The results of these checks are not always precise and can lead to false positives. Whether or not a message made it into the web page due to the heuristics is shown in the reference column. If you see an accumulation of the heuristic label, you can use the USE_HEURISTICS configuration statement to disable this method.

Initiating Countermeasures

Maltrail can report, but it can't fight back. To block IP packets, Linux has iptables/nftables, FreeBSD has Pf, and Windows relies on the Microsoft Defender firewall. At least the Maltrail server provides its findings as a list of suspicious IP addresses via HTTP. The project page describes how to feed this information to the local iptables policy with a script. Basically, the IP list can be used to extend any firewall accessible via API or scripting, for example OPNsense and even the Windows firewall.

Limitations

Maltrail is not a full-fledged IDS but merely a packet scanner that makes use of public blacklists. Maltrail cannot detect complex, application-level attacks, which means it won't come close to the detection rate of a real IDS.

Another shortcoming is the communication between the sensor and server, which relies on the unencrypted UDP protocol. A man-in-the-middle attack could sniff, manipulate, or delete alerts to hide malicious activity. For undisturbed transport over the Internet, the admin needs to harden the alert packets with IPsec or SSH. Access to the Maltrail server's web interface uses TLS and a server certificate, which provides sufficient security.

Outlook

Maltrail is also at home in virtual environments. For instance, you can analyze the network traffic of guest systems in a VMware infrastructure. The ESXi host has a Python interpreter on board, but Maltrail works better as a standalone virtual machine. The VM needs one network adapter per port group. Because Maltrail accesses the IP packets via PCAP, the port group or virtual switch needs permission to use promiscuous mode. In this setup, Maltrail works only with copies of the packets. This keeps the virtual servers accessible even if the sensor process throws errors or the Maltrail VM is not running.
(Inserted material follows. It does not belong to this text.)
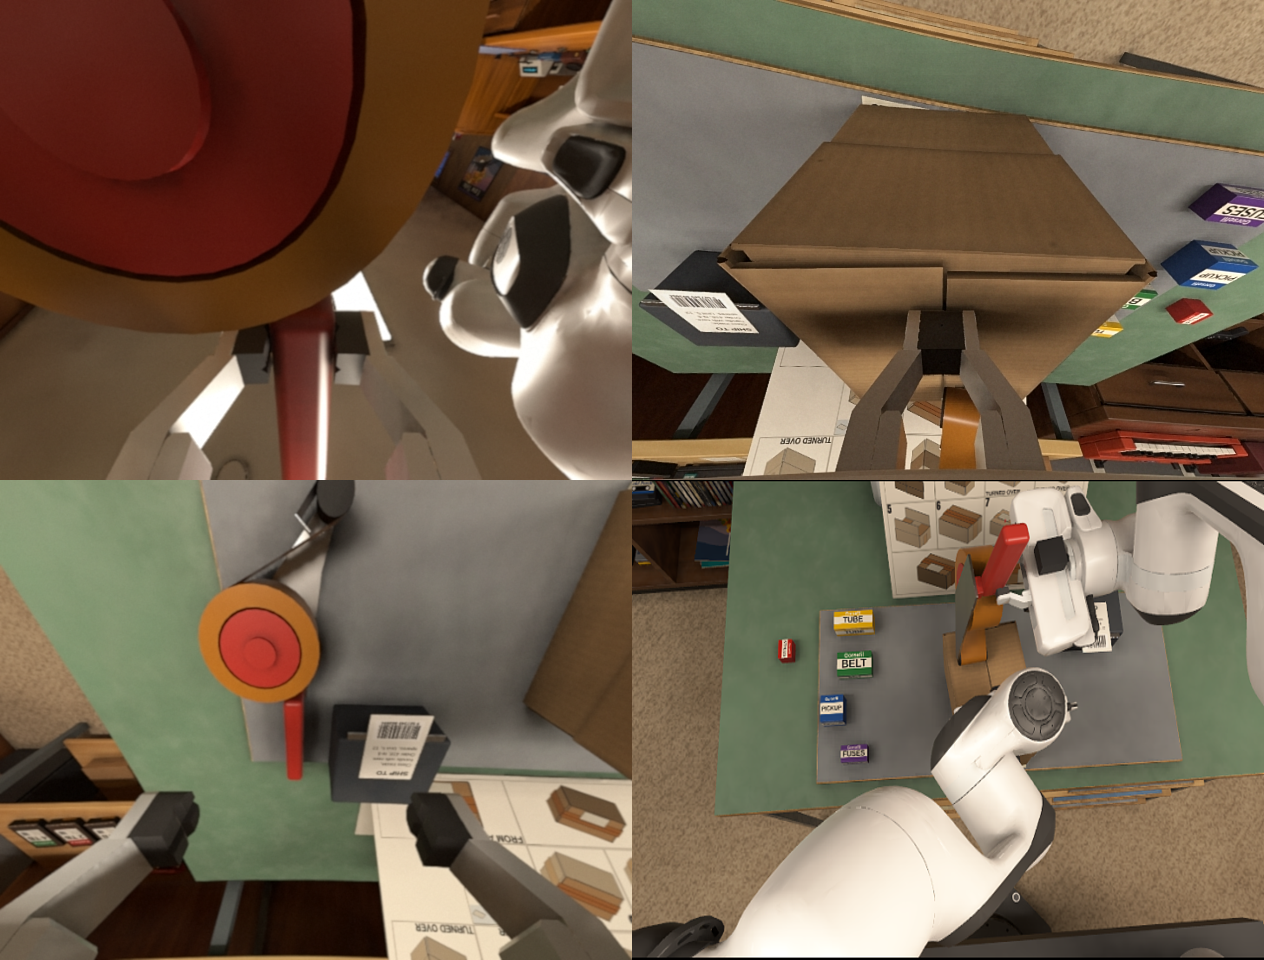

The Maltrail sensor can, of course, report to its own server, but it can also feed Syslog and Logstash. To do this, it formats its messages as standardized syslogs or as structured JSON. This support for logging means you can integrate Maltrail into a larger log infrastructure or include it as part of a logging-as-a-service strategy.

Conclusions

The lightweight Maltrail network scanner analyzes network traffic for suspicious activity, gleaning information from freely available blacklists and reputation databases. Maltrail also acts like an intrusion detection system: It loads signatures and compares them with the inspected IP packets. If a match occurs, an alert appears on the dashboard to warn the admin. Maltrail is not an all-around no-worries package, but it is a useful building block in a security strategy.